Avoir compris que la liberté ne contredit pas la science et ne soulève aucune antinomie, et qu’on est en droit de l’accepter sans illogisme, c’est, comme nous le disions plus haut, l’avoir presque démontrée, et cela d’autant plus qu’aucune preuve directe ne peut être donnée de son existence réelle. À supposer, en effet, qu’il y ait une loi d’enveloppement des actes volontaires, cette loi déterminerait fatalement nos jugements, sans que cependant nous eussions conscience de sa pression. « La nécessité serait alors semblable à l’escamoteur qui, de toutes les cartes du jeu qu’il nous présente ouvert, sait nous faire prendre librement celle qu’il nous a prédestinée. » Kant déjà et Jules Lequier, après lui, avaient on ne peut mieux montré l’impossibilité d’expérimenter le libre arbitre.
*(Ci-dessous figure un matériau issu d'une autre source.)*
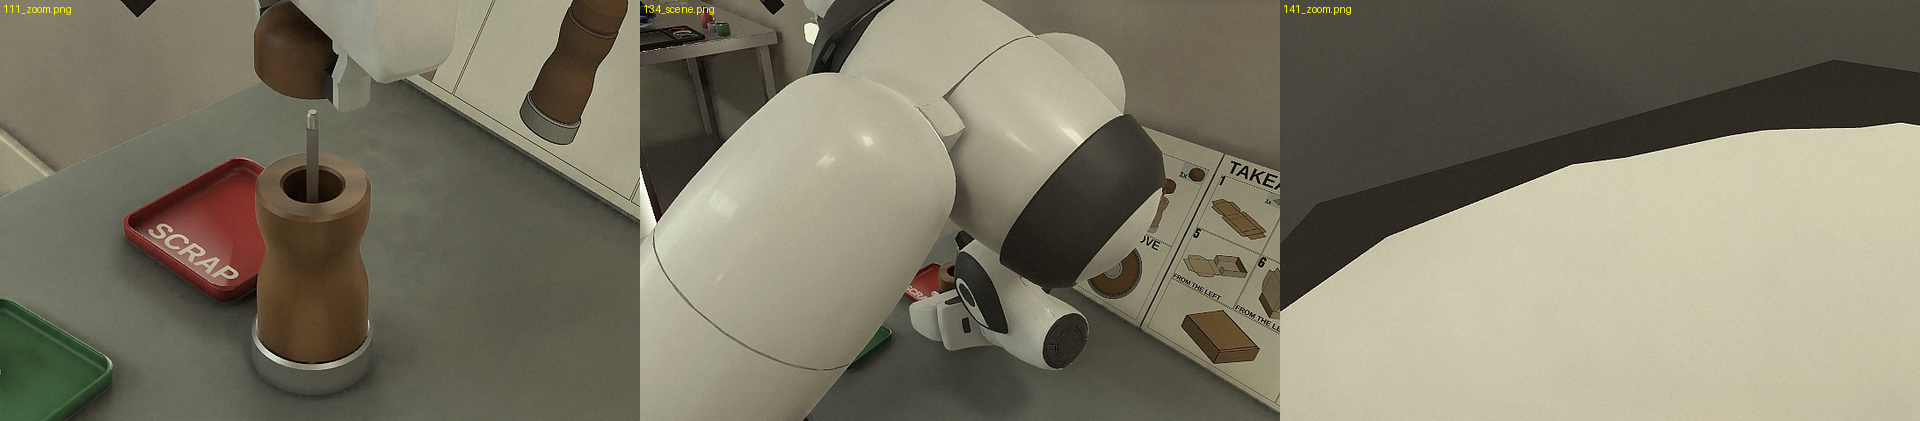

La volonté, dans l’acte libre, ne se croit pas déterminée : en résulte-t-il nécessairement qu’elle ne le soit pas ? Il suffit de faire observer que la pensée renferme une multitude d’éléments latents, de petites perceptions, de sensations infinitésimales qui échappent à la réflexion. Concluons avec Jules Lequier que : la non-conscience d’une contrainte n’équivaut pas à la conscience d’une non-contrainte. Il ne reste donc plus qu’un parti à prendre : étant indémontrable de sa nature, il faut que la liberté se pose et s’accepte, par un libre acte de foi en elle-même, comme un postulat. « L’analyse, dit M. Renouvier, fait pencher en faveur de la liberté, contre la nécessité, la balance du jugement. Mais de quel jugement ? d’un jugement libre, s’il est vrai que je délibère librement et que je ne suis point prédéterminé à recueillir et à combiner bien ou mal les éléments de ma conviction. Alors c’est à la liberté qu’il appartient de déclarer si la liberté est ou non. Le problème de la liberté se pose donc jusque dans la solution qu’on y donne, et on voit à quel point la liberté et la vérité sont liées[2]. »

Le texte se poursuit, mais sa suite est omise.